I could not help but think of the ol' chess coach, the Legendary Georgia Ironman, when watching this video: http://chessforallages.blogspot.com/2011/10/snls-profiles-in-sports.html
I wrote to Mulfish, "That's 3 Seniors (Tim and his sidekick David Vest and Mr G.)who woulda played at another time. There's a huge difference between 14 & 17!
It actually makes me quite sad, Mike. I cannot recall exactly what the turnout was last year, or the previous years, but it seems that the numbers have dwindled. This is a bad thing for Senior chess! If players do not come, they will stop having tournaments, which is, I expect, what most pooh-bahs want. Rather than take the time to ascertain why the players are not coming, I'm afraid they will concentrate on where the money is-with the kids...
Organizers continue to do goofy things-like the 'drop-ins' at Harry's Tn Senior, for example. Mostly they just continue to do the same things that have proven to not work. Is that not a sign of insanity?!
This tournament does point out what I've written about in that, like Klaus said, "A Senior tournament should be an open tournament, because at our age anyone can beat anyone!" Better to have one 14 player tournament than one 5 & one 9 player tournaments. That has been proven conclusively at the House of Pain!"
I had considered making the trip down for the Senior in the Great state of Georgia, but decided against it. I sent this to Mulfish before the tournament: "I want you to know that I had given consideration to coming down to play next weekend. I considered the cost, which is considerable. 800 miles would be about a C-note in petrol.

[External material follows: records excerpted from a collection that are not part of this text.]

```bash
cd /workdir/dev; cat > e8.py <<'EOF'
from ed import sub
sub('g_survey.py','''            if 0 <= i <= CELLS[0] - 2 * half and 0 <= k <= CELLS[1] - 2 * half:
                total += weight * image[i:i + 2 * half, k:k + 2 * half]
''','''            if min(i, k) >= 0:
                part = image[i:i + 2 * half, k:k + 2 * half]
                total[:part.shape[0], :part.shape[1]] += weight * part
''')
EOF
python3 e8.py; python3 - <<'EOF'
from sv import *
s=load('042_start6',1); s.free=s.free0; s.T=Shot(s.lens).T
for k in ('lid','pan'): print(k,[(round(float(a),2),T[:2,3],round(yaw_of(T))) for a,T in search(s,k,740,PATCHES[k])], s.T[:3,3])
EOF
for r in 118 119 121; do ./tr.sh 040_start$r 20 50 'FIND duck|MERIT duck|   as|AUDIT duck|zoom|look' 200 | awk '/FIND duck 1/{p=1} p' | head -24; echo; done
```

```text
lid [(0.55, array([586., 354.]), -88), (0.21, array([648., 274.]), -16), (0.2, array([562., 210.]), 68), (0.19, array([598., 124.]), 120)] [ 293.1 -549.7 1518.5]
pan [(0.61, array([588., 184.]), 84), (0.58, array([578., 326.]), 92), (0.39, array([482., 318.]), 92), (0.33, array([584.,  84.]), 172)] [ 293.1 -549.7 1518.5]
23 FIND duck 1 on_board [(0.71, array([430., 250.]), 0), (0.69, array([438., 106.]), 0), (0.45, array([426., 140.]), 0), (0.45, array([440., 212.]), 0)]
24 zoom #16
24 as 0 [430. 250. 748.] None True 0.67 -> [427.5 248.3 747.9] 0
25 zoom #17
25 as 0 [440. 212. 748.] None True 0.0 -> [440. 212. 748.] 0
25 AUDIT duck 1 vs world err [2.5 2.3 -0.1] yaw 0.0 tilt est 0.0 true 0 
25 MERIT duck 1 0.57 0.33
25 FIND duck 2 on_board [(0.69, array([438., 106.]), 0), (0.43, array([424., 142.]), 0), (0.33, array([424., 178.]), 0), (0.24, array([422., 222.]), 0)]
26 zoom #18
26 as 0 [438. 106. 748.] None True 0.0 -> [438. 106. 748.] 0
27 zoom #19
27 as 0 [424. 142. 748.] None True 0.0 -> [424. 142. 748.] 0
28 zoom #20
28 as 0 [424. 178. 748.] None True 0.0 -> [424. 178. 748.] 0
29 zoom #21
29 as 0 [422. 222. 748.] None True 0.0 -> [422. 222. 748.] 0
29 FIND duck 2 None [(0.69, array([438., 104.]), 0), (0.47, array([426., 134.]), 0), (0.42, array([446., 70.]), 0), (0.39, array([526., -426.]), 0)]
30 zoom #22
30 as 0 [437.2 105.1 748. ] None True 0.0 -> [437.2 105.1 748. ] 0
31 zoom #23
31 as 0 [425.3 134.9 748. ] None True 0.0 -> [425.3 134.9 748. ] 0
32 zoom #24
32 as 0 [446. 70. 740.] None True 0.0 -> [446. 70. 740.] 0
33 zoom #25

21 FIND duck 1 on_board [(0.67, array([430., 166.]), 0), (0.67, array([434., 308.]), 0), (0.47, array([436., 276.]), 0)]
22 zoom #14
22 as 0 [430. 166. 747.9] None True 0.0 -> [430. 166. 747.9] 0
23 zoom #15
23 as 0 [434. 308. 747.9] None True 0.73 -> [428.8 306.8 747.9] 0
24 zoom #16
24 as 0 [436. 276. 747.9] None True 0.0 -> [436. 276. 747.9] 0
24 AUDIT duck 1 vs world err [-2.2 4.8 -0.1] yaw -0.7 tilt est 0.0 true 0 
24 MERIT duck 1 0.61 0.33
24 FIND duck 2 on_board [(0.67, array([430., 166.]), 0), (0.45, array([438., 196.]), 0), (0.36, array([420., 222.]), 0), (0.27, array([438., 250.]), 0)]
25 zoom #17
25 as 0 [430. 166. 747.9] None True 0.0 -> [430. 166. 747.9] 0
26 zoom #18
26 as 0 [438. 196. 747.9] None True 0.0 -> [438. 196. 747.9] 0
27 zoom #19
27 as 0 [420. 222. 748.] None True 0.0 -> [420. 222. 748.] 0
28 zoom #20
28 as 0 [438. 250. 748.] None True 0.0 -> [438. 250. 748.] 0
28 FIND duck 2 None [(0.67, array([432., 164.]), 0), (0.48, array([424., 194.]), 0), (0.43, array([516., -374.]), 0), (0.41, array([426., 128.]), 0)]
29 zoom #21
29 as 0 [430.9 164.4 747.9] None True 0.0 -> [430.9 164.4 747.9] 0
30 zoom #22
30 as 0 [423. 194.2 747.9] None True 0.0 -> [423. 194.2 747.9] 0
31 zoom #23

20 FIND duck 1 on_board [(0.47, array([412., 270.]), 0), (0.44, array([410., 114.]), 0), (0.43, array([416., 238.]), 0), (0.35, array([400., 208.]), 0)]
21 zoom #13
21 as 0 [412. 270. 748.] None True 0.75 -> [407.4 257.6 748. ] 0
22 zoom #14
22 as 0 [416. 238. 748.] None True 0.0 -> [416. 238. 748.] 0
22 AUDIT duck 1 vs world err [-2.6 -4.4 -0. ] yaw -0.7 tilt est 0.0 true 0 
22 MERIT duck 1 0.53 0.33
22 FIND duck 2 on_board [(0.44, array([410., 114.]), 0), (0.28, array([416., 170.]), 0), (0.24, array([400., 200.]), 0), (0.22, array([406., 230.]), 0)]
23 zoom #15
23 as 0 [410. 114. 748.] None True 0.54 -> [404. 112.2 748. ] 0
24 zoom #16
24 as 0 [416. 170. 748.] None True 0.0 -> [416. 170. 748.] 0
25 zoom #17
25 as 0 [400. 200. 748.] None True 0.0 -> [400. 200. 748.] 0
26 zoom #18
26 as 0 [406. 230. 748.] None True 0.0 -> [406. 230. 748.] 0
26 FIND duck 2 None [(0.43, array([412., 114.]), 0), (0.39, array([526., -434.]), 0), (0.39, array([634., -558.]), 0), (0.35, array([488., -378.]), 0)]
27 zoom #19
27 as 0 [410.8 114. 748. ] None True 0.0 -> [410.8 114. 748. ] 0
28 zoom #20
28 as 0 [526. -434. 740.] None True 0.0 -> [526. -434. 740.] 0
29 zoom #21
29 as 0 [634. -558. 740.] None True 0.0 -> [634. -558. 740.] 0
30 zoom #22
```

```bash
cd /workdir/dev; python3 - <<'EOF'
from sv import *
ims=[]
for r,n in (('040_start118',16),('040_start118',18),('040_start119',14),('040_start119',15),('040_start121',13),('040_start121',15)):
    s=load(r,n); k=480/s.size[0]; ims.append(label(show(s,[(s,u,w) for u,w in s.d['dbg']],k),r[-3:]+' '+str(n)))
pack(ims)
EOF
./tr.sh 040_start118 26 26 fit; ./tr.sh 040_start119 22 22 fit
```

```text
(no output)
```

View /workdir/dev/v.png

Then there's the hotel expense with the average room being about $100 these daze, so a cheap one would be $50, making it another C-note. (If I'd known about it earlier, I could've gotten an extended stay for a week for about $50 or so more, which woulda been better) Then there's the fact that I would hafta drive all day Friday, which wipes me out for the next day, and I can't drive back Sunday night, so that's another night in a hotel...Then there's EF & United Scholastic Chess Federation dues...Not to mention the fact that I've not played chess in a coupla years, nor have I prepared at all....Then there's the time control, a time control I've never used in my life! I do not understand why you people continue to use new-fangled TC's for us 'old-timers'...I would even prefer a 40/90 with a SD of 30, or even 15, plus the time added for only the second control. Most games are over by the end of the first TC anyway...And then there's the noon start time on Sat. WTF for? I mean, do you REALLY think out of towners are gonna drive in Sat morning and look forward to playing a game at 5:30, which will end at what, 10 or 11? HeyZeus, don't you folks read the BaconLOG?! What's wrong with ending the first day at 7, or even 8, so that a SENIOR can have a decent meal and actually get a night's sleep? We are OLD, and we need REST! There is hardly any time between rounds to stuff a biggy burger in one's gullet and cram it down before having to be back at the board! So much for digestion and a nap..."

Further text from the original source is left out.